Does the engine need to handle Medicare Advantage vs Original Medicare differences?+
Yes. The IRMAA premium structure differs by election, and Medicare Advantage plans often have different out-of-pocket structures than Original Medicare with Medigap. The B03 corpus structures the current Medicare election for each retiree household.
How are surviving-spouse trajectories handled?+
Each married household's longitudinal picture includes a projected surviving-spouse trajectory — typically a meaningful drop due to the loss of one Social Security benefit and conversion to single-filer brackets. The engine should evaluate the joint-life vs surviving-spouse outcomes explicitly rather than averaging.
What about the 'tax torpedo' (high effective marginal rates from Social Security taxation)?+
The provisional-income calculation in the corpus is structurally correct, so engines that handle the calculation will produce correct tax-torpedo identification.

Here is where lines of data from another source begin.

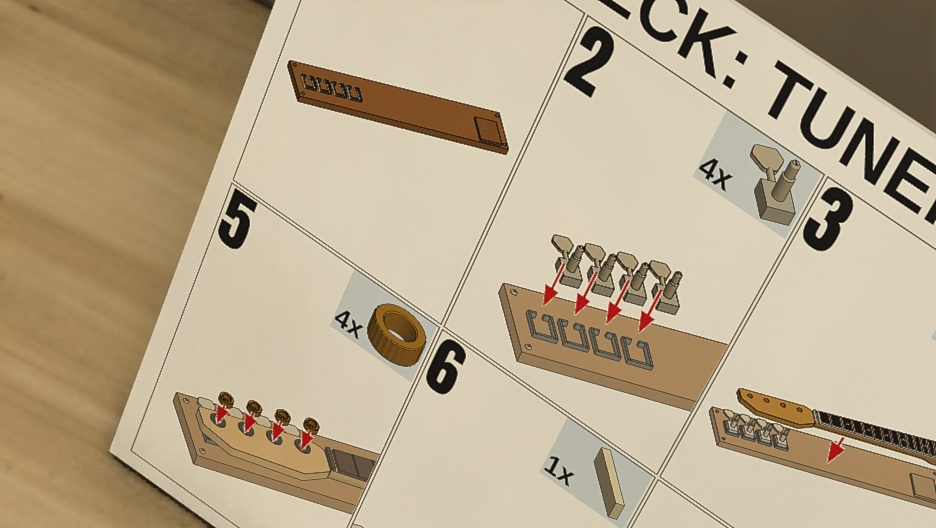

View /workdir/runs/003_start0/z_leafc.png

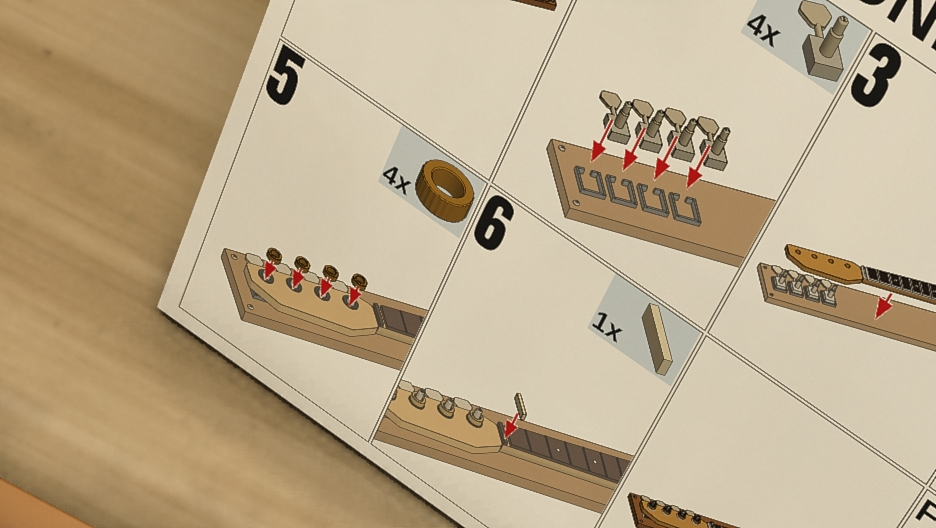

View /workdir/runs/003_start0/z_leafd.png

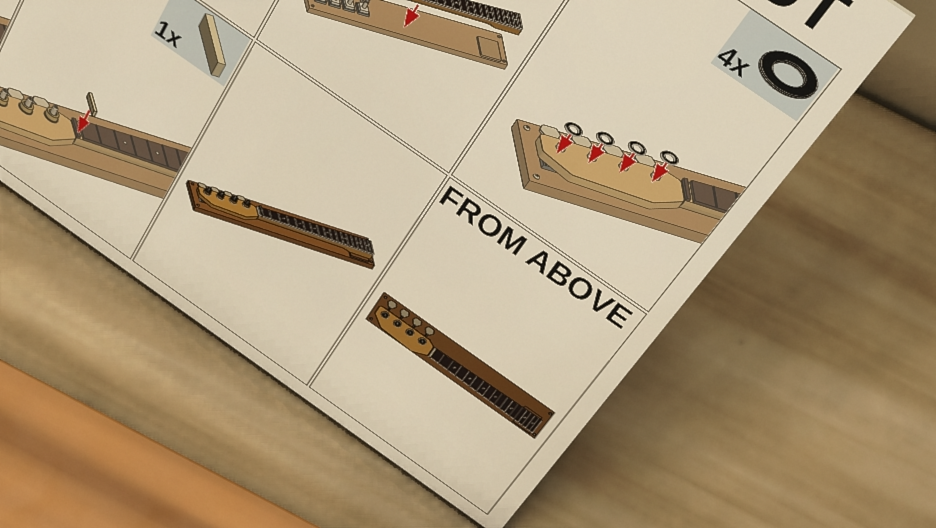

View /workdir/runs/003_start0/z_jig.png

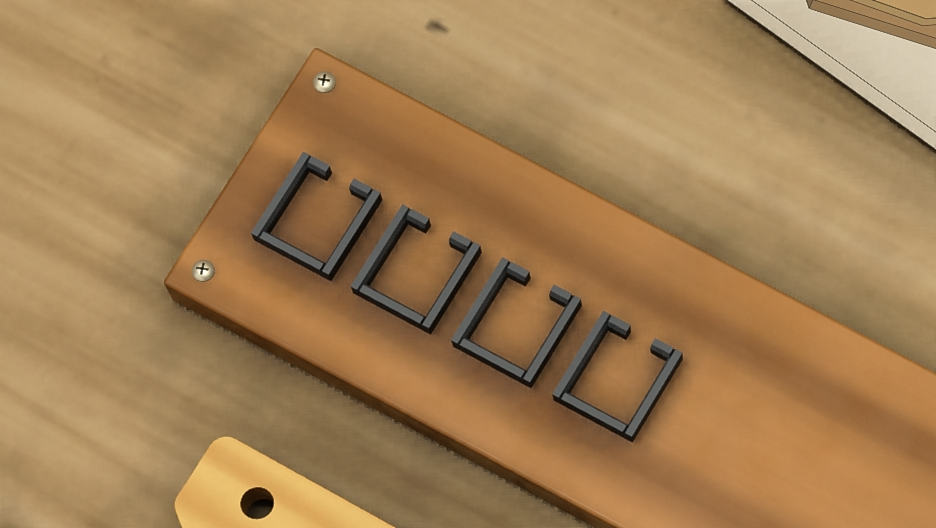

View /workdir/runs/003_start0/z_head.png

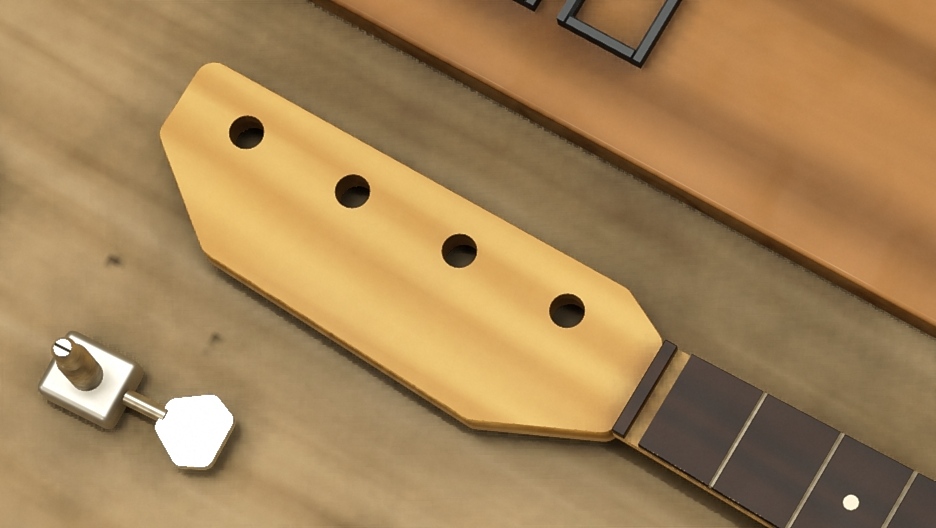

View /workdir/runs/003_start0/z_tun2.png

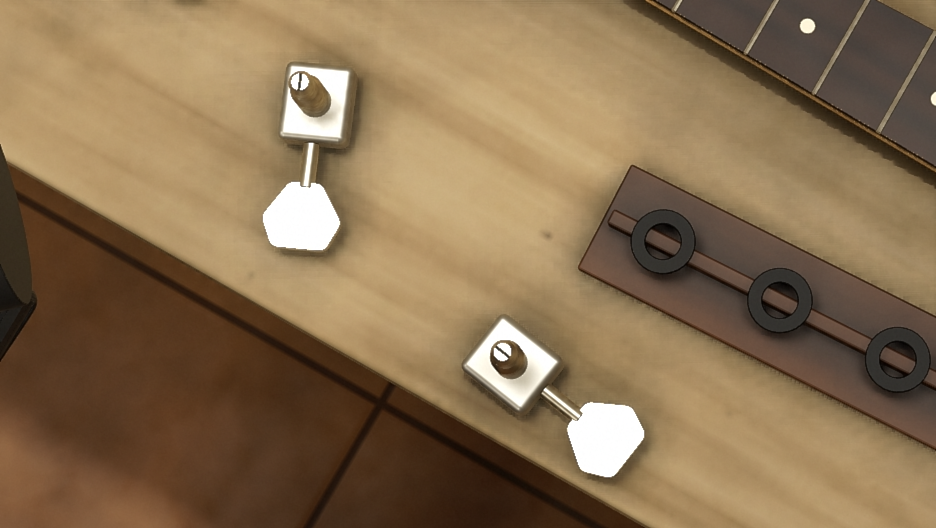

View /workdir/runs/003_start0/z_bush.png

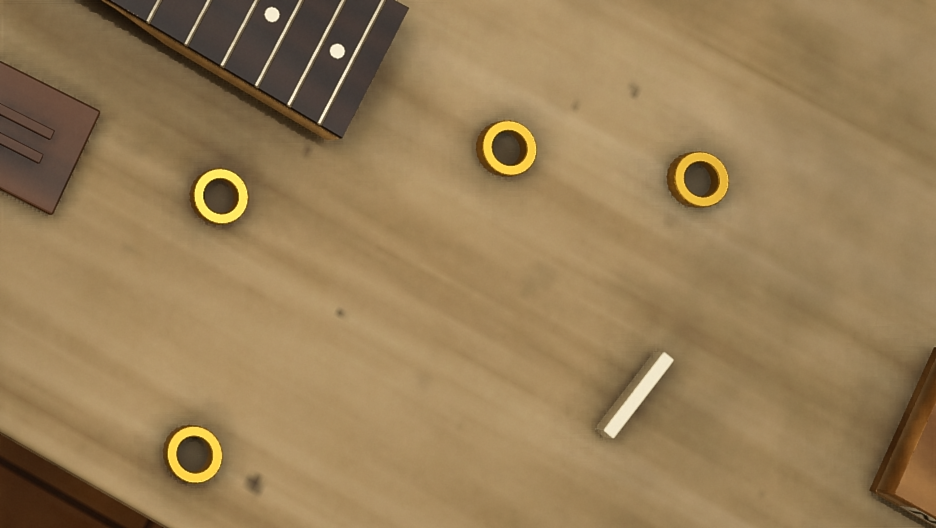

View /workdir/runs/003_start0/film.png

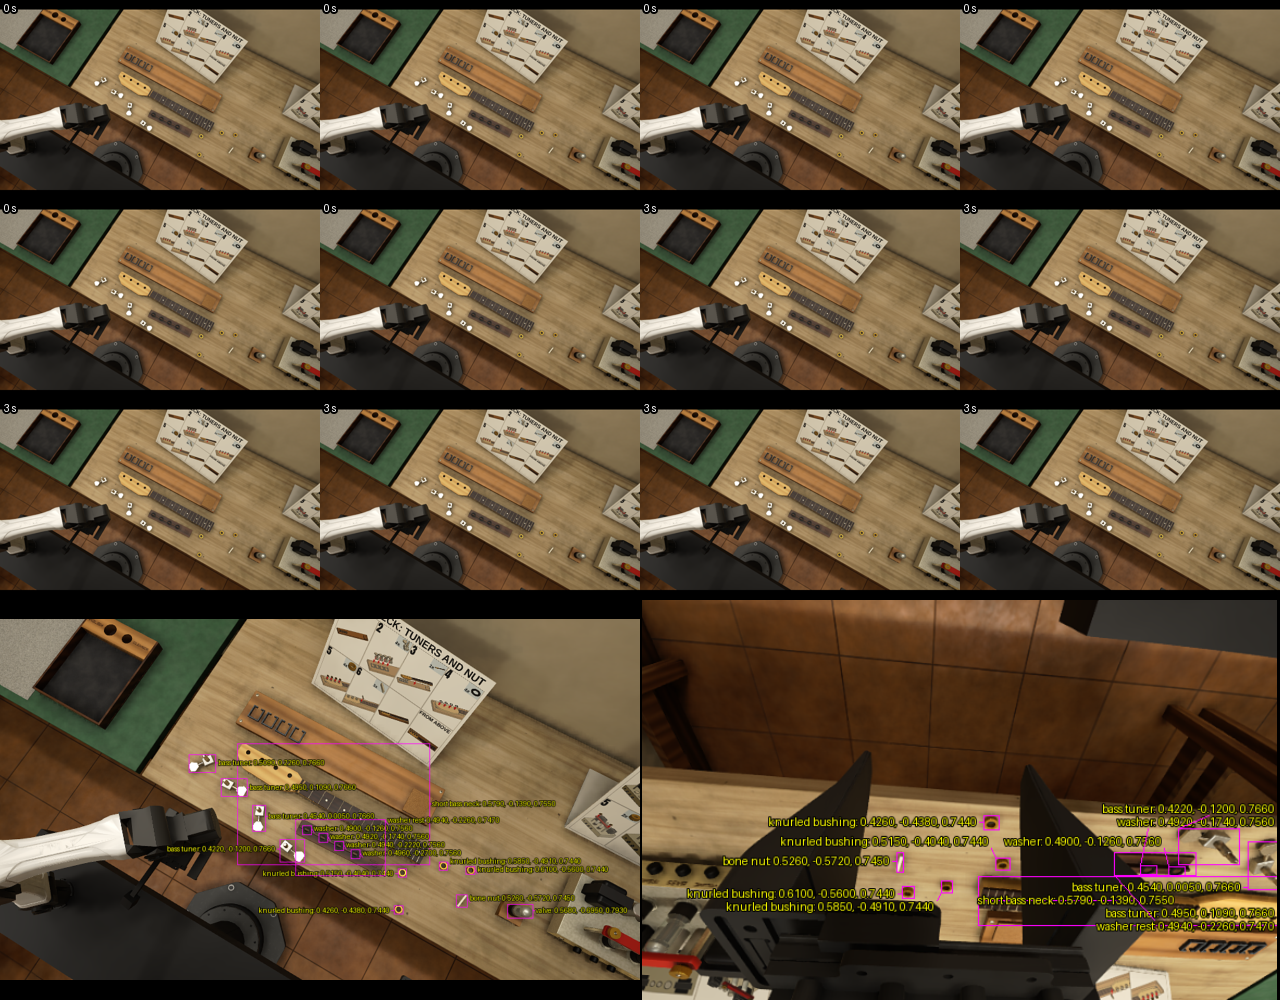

The corpus includes households where the tax torpedo creates 40%+ effective marginal rates on incremental income — useful for testing engine recommendations against this specific structural feature.
Can the engine handle late-retiree simplification (consolidating accounts, simplifying for survivor)?+
Late-retiree households (RL-* archetypes, age 80+) in the corpus are structured to support the simplification planning case. The engine can recognize the simplification pattern and adjust recommendations accordingly — fewer Roth conversion recommendations, focus on RMD compliance and beneficiary alignment.
How does this work alongside the firm's CRM?+
The B03 schema uses field names compatible with the major RIA CRMs (Salesforce Financial Services Cloud, Wealthbox, Redtail). The Methodology PDF includes a field-mapping appendix. Engine outputs (recommended claiming age, Roth conversion schedule, withdrawal sequence) can be written back to the CRM for advisor surfacing.
What about state tax differences (FL no income tax vs CA high state tax)?+
State tax differences materially affect the engine's recommendations — Roth conversions in FL are more attractive than in CA because of the absence of state-level recognition. The corpus structures each household's state of tax residence, and the recommended approach is to apply state-tax assumptions in the projection. The B22 Multi-State Tax Optimization Pack is the companion bundle for households with active multi-state planning.